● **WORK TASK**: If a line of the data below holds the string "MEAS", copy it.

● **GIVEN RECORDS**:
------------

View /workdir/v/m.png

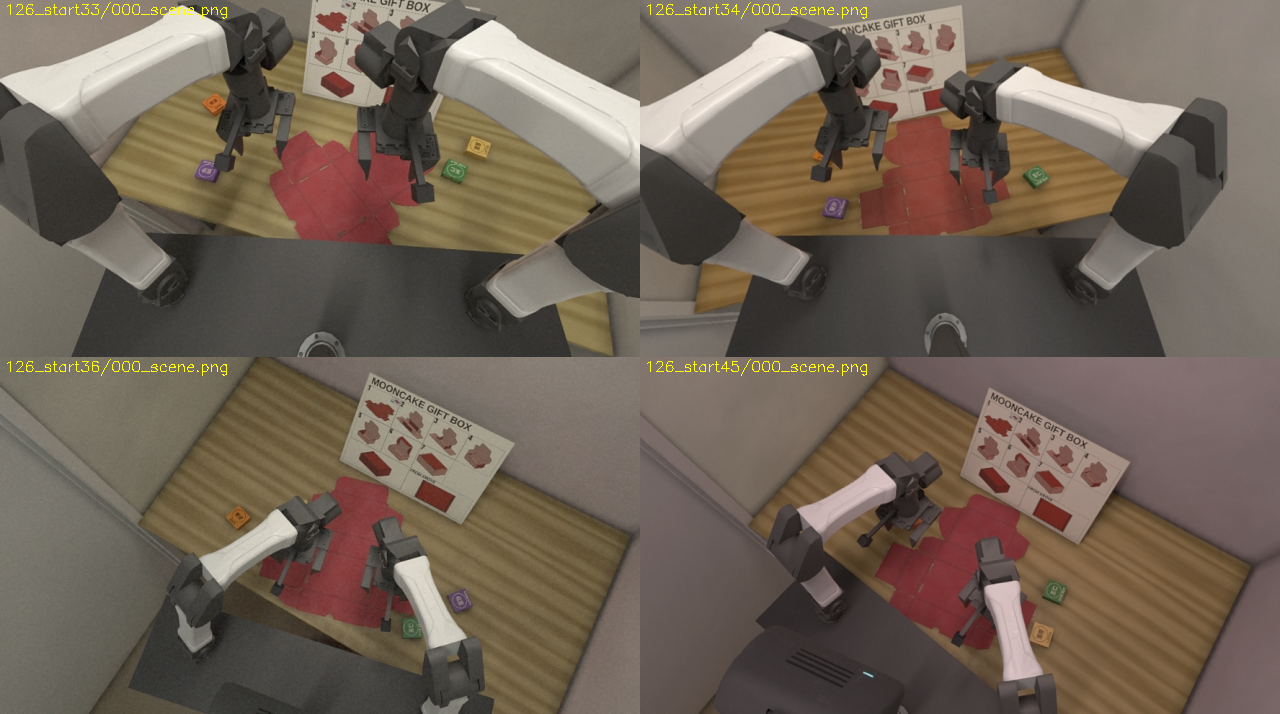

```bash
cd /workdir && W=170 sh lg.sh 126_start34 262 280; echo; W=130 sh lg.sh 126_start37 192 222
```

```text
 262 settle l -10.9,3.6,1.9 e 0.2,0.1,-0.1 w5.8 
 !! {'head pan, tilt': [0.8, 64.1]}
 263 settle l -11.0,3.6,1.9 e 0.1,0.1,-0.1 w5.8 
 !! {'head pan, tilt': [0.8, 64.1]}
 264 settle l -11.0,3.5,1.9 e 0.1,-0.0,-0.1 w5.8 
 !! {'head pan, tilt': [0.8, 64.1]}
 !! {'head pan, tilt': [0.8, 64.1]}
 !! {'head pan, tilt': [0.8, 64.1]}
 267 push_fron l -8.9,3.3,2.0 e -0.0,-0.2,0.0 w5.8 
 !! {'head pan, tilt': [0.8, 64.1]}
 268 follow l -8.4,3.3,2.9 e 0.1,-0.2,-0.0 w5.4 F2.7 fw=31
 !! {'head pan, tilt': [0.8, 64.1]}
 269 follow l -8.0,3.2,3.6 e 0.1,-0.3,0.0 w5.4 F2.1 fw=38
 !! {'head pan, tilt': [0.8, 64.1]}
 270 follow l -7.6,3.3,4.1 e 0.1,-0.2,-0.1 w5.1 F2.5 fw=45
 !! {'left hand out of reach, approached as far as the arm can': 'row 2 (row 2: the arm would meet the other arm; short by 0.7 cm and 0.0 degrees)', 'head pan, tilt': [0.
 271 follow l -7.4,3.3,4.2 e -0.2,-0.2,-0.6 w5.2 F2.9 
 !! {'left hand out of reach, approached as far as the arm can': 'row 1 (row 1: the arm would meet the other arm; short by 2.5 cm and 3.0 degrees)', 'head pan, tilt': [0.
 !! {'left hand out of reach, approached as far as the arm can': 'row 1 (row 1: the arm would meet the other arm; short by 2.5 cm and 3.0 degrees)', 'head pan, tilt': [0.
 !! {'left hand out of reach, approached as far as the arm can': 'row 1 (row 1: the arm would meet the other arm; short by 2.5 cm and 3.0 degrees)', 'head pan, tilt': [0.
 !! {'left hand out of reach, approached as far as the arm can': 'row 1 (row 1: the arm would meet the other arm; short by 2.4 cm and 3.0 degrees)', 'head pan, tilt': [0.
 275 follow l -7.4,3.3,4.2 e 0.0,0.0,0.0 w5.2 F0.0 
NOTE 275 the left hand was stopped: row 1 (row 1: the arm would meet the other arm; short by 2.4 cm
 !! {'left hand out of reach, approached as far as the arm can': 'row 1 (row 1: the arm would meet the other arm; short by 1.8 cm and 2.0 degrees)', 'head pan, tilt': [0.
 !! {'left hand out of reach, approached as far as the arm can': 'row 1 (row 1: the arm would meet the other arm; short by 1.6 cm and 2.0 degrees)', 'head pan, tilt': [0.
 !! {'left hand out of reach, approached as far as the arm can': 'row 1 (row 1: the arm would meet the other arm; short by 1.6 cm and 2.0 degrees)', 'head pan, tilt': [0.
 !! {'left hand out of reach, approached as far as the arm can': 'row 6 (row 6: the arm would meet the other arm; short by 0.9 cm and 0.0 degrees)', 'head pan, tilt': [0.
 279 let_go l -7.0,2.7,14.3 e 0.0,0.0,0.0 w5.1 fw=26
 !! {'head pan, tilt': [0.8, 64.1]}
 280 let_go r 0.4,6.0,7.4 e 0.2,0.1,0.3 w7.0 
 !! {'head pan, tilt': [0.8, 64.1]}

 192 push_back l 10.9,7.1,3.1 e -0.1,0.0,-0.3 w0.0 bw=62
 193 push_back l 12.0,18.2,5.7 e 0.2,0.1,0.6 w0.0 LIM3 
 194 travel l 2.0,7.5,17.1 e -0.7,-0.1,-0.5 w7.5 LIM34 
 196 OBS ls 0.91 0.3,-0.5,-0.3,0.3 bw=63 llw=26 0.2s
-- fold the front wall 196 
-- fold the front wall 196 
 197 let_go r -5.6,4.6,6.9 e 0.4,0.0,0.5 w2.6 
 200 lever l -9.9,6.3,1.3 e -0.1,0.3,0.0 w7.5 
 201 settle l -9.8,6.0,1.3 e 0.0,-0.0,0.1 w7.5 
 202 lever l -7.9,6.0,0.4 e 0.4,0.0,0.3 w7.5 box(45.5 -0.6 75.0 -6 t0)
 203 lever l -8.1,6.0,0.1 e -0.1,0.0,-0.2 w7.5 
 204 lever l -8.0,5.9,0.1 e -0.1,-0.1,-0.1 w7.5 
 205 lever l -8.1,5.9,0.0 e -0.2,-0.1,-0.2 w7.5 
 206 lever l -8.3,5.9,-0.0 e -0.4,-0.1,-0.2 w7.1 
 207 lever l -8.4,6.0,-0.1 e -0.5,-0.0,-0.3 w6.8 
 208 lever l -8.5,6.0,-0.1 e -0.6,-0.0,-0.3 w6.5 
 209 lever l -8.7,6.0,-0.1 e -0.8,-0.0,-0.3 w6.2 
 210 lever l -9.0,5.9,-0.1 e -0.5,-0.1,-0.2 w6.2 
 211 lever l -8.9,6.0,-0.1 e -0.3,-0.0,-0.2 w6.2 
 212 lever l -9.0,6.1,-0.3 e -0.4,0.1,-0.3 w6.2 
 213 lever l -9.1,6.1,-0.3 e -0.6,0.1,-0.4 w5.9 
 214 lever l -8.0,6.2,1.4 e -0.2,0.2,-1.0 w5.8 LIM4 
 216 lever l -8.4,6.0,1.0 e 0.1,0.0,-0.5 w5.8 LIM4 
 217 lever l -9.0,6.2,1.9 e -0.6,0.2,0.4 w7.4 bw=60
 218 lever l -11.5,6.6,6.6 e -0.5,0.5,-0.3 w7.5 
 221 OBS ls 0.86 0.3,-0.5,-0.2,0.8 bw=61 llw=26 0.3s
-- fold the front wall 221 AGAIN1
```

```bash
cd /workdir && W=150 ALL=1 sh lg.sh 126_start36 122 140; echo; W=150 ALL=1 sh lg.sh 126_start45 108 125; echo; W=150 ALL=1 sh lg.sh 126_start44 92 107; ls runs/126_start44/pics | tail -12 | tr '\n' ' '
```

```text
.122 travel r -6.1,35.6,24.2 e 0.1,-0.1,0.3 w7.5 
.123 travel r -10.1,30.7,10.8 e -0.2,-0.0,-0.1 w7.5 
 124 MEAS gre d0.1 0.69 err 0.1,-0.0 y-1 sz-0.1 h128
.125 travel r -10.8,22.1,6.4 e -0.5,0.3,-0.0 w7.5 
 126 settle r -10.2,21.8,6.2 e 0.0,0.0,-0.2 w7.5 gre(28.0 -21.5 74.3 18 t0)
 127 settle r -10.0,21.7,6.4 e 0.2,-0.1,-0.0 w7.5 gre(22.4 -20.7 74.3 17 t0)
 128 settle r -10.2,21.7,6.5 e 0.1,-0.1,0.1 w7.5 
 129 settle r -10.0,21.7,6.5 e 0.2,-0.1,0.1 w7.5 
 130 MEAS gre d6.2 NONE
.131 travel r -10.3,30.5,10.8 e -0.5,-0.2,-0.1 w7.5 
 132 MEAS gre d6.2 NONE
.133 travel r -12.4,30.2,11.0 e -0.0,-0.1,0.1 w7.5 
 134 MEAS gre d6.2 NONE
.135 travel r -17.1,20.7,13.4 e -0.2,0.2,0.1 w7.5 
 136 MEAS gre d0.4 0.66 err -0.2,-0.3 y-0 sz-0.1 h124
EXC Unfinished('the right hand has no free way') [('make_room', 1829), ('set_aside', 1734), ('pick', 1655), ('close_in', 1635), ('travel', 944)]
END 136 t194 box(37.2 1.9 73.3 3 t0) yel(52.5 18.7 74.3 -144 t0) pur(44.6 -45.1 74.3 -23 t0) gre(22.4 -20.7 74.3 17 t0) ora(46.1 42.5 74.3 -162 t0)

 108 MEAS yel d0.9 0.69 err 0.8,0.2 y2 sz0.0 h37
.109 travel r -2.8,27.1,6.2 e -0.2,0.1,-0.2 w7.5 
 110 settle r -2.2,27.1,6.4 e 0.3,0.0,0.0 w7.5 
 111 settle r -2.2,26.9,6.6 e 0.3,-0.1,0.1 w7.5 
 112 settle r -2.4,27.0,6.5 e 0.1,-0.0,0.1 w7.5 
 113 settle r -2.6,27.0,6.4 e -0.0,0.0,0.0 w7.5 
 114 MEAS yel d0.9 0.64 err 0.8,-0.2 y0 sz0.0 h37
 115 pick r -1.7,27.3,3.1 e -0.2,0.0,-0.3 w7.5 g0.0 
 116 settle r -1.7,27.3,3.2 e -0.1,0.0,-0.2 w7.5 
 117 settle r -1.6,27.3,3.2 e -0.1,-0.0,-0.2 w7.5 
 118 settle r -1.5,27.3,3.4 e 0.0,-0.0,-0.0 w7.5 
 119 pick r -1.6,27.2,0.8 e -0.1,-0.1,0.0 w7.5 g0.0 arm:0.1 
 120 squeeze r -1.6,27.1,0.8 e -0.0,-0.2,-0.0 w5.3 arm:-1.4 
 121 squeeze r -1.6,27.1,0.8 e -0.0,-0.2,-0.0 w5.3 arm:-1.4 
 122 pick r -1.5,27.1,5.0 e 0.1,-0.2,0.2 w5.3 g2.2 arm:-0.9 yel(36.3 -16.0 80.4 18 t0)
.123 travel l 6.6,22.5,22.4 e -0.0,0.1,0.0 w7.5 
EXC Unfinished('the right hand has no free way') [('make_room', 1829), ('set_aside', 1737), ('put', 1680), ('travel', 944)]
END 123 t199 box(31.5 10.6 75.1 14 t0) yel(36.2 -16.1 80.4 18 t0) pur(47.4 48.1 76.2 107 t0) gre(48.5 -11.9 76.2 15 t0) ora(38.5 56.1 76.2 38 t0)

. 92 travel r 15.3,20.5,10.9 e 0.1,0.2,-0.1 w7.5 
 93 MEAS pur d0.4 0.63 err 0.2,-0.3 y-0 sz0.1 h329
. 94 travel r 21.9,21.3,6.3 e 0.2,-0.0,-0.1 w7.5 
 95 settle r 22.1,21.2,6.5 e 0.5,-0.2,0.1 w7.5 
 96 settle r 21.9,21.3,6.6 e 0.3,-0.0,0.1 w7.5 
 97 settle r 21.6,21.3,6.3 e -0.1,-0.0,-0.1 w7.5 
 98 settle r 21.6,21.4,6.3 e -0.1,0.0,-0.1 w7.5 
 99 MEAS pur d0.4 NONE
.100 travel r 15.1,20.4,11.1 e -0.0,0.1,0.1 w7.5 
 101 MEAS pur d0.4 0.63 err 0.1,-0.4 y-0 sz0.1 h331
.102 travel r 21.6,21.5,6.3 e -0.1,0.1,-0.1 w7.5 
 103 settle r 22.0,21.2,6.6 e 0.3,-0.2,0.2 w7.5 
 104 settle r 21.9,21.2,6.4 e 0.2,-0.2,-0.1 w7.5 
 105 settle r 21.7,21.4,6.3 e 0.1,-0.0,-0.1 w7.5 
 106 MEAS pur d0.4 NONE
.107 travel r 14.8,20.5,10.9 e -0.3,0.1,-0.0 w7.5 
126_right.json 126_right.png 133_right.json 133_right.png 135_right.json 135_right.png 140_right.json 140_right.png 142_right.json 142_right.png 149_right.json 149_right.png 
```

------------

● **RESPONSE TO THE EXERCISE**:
 124 MEAS gre d0.1 0.69 err 0.1,-0.0 y-1 sz-0.1 h128
 130 MEAS gre d6.2 NONE
 132 MEAS gre d6.2 NONE
 134 MEAS gre d6.2 NONE
 136 MEAS gre d0.4 0.66 err -0.2,-0.3 y-0 sz-0.1 h124
 108 MEAS yel d0.9 0.69 err 0.8,0.2 y2 sz0.0 h37
 114 MEAS yel d0.9 0.64 err 0.8,-0.2 y0 sz0.0 h37
 93 MEAS pur d0.4 0.63 err 0.2,-0.3 y-0 sz0.1 h329
 99 MEAS pur d0.4 NONE
 101 MEAS pur d0.4 0.63 err 0.1,-0.4 y-0 sz0.1 h331
 106 MEAS pur d0.4 NONE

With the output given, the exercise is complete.